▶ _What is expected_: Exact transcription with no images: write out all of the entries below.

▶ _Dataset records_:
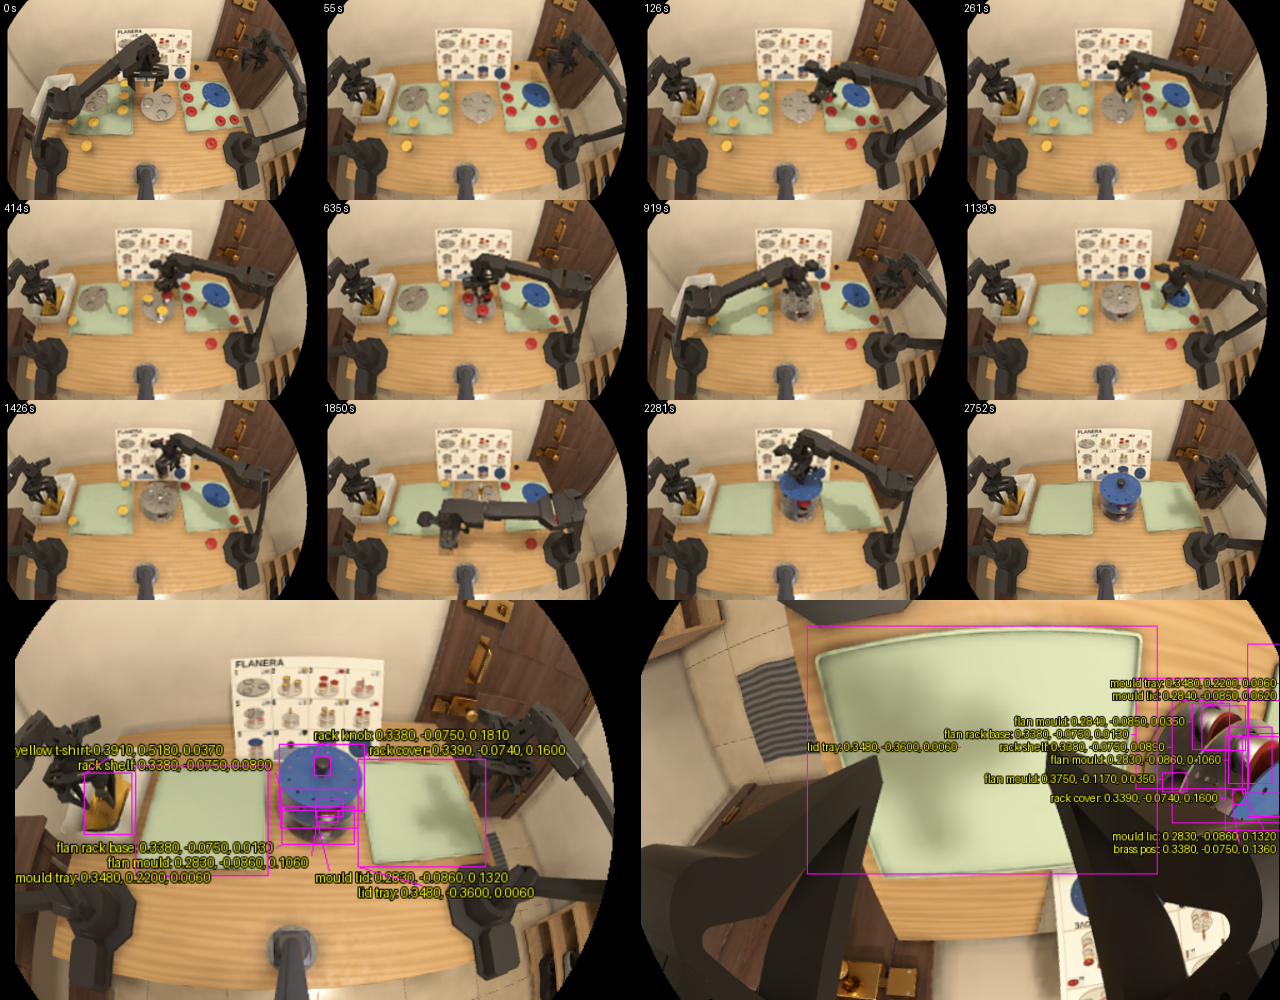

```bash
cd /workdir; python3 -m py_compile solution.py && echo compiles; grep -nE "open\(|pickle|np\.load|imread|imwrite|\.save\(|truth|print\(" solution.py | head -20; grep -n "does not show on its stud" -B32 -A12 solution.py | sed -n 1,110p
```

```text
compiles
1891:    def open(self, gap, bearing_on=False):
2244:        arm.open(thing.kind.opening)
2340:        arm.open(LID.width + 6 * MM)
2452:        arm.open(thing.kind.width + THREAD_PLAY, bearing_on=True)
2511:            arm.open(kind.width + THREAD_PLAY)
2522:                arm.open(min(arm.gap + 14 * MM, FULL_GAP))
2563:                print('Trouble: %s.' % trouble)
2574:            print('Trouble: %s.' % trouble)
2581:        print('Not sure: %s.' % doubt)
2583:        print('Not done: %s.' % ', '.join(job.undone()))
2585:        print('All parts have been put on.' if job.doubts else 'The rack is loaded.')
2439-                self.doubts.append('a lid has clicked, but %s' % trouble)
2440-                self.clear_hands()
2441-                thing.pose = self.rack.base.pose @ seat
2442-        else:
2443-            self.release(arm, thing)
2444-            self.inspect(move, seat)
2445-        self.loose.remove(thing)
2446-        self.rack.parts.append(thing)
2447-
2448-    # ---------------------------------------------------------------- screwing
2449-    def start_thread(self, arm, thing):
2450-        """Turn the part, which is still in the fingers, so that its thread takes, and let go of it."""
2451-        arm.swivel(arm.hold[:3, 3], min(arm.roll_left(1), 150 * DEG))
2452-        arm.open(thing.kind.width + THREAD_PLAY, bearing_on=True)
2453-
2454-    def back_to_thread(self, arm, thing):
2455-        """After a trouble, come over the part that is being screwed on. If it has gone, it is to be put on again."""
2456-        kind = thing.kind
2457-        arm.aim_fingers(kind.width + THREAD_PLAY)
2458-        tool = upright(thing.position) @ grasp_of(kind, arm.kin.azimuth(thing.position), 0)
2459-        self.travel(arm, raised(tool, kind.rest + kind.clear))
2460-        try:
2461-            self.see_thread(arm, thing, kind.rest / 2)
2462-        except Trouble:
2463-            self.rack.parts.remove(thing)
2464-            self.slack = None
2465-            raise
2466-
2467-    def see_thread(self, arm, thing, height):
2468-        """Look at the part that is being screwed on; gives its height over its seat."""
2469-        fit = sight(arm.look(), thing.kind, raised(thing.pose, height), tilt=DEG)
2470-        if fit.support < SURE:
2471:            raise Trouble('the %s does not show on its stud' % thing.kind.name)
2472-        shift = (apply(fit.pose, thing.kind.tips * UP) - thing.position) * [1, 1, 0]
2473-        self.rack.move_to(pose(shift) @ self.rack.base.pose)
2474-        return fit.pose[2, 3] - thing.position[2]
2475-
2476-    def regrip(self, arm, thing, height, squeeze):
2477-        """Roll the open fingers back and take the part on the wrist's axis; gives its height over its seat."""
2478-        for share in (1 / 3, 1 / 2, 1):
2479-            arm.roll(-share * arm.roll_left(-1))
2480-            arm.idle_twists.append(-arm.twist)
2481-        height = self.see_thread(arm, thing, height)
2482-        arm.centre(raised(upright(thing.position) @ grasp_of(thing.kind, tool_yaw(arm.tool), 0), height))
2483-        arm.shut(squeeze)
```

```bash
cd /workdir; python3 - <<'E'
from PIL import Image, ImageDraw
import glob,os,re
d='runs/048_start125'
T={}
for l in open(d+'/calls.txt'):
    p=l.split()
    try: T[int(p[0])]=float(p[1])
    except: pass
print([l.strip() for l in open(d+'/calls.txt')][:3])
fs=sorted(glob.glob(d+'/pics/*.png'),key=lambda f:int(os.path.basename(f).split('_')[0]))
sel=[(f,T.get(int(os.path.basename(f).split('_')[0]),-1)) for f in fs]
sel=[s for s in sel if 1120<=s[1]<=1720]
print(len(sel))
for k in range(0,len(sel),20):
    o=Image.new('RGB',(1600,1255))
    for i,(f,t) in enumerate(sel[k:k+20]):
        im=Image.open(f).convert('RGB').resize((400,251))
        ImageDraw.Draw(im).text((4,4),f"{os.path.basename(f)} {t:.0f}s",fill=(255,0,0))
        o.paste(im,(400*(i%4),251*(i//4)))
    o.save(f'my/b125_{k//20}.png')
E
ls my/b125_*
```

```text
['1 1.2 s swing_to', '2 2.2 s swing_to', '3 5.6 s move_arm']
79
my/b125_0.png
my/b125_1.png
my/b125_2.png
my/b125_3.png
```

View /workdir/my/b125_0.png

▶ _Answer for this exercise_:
```bash
cd /workdir; python3 -m py_compile solution.py && echo compiles; grep -nE "open\(|pickle|np\.load|imread|imwrite|\.save\(|truth|print\(" solution.py | head -20; grep -n "does not show on its stud" -B32 -A12 solution.py | sed -n 1,110p
```

```text
compiles
1891:    def open(self, gap, bearing_on=False):
2244:        arm.open(thing.kind.opening)
2340:        arm.open(LID.width + 6 * MM)
2452:        arm.open(thing.kind.width + THREAD_PLAY, bearing_on=True)
2511:            arm.open(kind.width + THREAD_PLAY)
2522:                arm.open(min(arm.gap + 14 * MM, FULL_GAP))
2563:                print('Trouble: %s.' % trouble)
2574:            print('Trouble: %s.' % trouble)
2581:        print('Not sure: %s.' % doubt)
2583:        print('Not done: %s.' % ', '.join(job.undone()))
2585:        print('All parts have been put on.' if job.doubts else 'The rack is loaded.')
2439-                self.doubts.append('a lid has clicked, but %s' % trouble)
2440-                self.clear_hands()
2441-                thing.pose = self.rack.base.pose @ seat
2442-        else:
2443-            self.release(arm, thing)
2444-            self.inspect(move, seat)
2445-        self.loose.remove(thing)
2446-        self.rack.parts.append(thing)
2447-
2448-    # ---------------------------------------------------------------- screwing
2449-    def start_thread(self, arm, thing):
2450-        """Turn the part, which is still in the fingers, so that its thread takes, and let go of it."""
2451-        arm.swivel(arm.hold[:3, 3], min(arm.roll_left(1), 150 * DEG))
2452-        arm.open(thing.kind.width + THREAD_PLAY, bearing_on=True)
2453-
2454-    def back_to_thread(self, arm, thing):
2455-        """After a trouble, come over the part that is being screwed on. If it has gone, it is to be put on again."""
2456-        kind = thing.kind
2457-        arm.aim_fingers(kind.width + THREAD_PLAY)
2458-        tool = upright(thing.position) @ grasp_of(kind, arm.kin.azimuth(thing.position), 0)
2459-        self.travel(arm, raised(tool, kind.rest + kind.clear))
2460-        try:
2461-            self.see_thread(arm, thing, kind.rest / 2)
2462-        except Trouble:
2463-            self.rack.parts.remove(thing)
2464-            self.slack = None
2465-            raise
2466-
2467-    def see_thread(self, arm, thing, height):
2468-        """Look at the part that is being screwed on; gives its height over its seat."""
2469-        fit = sight(arm.look(), thing.kind, raised(thing.pose, height), tilt=DEG)
2470-        if fit.support < SURE:
2471:            raise Trouble('the %s does not show on its stud' % thing.kind.name)
2472-        shift = (apply(fit.pose, thing.kind.tips * UP) - thing.position) * [1, 1, 0]
2473-        self.rack.move_to(pose(shift) @ self.rack.base.pose)
2474-        return fit.pose[2, 3] - thing.position[2]
2475-
2476-    def regrip(self, arm, thing, height, squeeze):
2477-        """Roll the open fingers back and take the part on the wrist's axis; gives its height over its seat."""
2478-        for share in (1 / 3, 1 / 2, 1):
2479-            arm.roll(-share * arm.roll_left(-1))
2480-            arm.idle_twists.append(-arm.twist)
2481-        height = self.see_thread(arm, thing, height)
2482-        arm.centre(raised(upright(thing.position) @ grasp_of(thing.kind, tool_yaw(arm.tool), 0), height))
2483-        arm.shut(squeeze)
```

```bash
cd /workdir; python3 - <<'E'
from PIL import Image, ImageDraw
import glob,os,re
d='runs/048_start125'
T={}
for l in open(d+'/calls.txt'):
    p=l.split()
    try: T[int(p[0])]=float(p[1])
    except: pass
print([l.strip() for l in open(d+'/calls.txt')][:3])
fs=sorted(glob.glob(d+'/pics/*.png'),key=lambda f:int(os.path.basename(f).split('_')[0]))
sel=[(f,T.get(int(os.path.basename(f).split('_')[0]),-1)) for f in fs]
sel=[s for s in sel if 1120<=s[1]<=1720]
print(len(sel))
for k in range(0,len(sel),20):
    o=Image.new('RGB',(1600,1255))
    for i,(f,t) in enumerate(sel[k:k+20]):
        im=Image.open(f).convert('RGB').resize((400,251))
        ImageDraw.Draw(im).text((4,4),f"{os.path.basename(f)} {t:.0f}s",fill=(255,0,0))
        o.paste(im,(400*(i%4),251*(i//4)))
    o.save(f'my/b125_{k//20}.png')
E
ls my/b125_*
```

```text
['1 1.2 s swing_to', '2 2.2 s swing_to', '3 5.6 s move_arm']
79
my/b125_0.png
my/b125_1.png
my/b125_2.png
my/b125_3.png
```

View /workdir/my/b125_0.png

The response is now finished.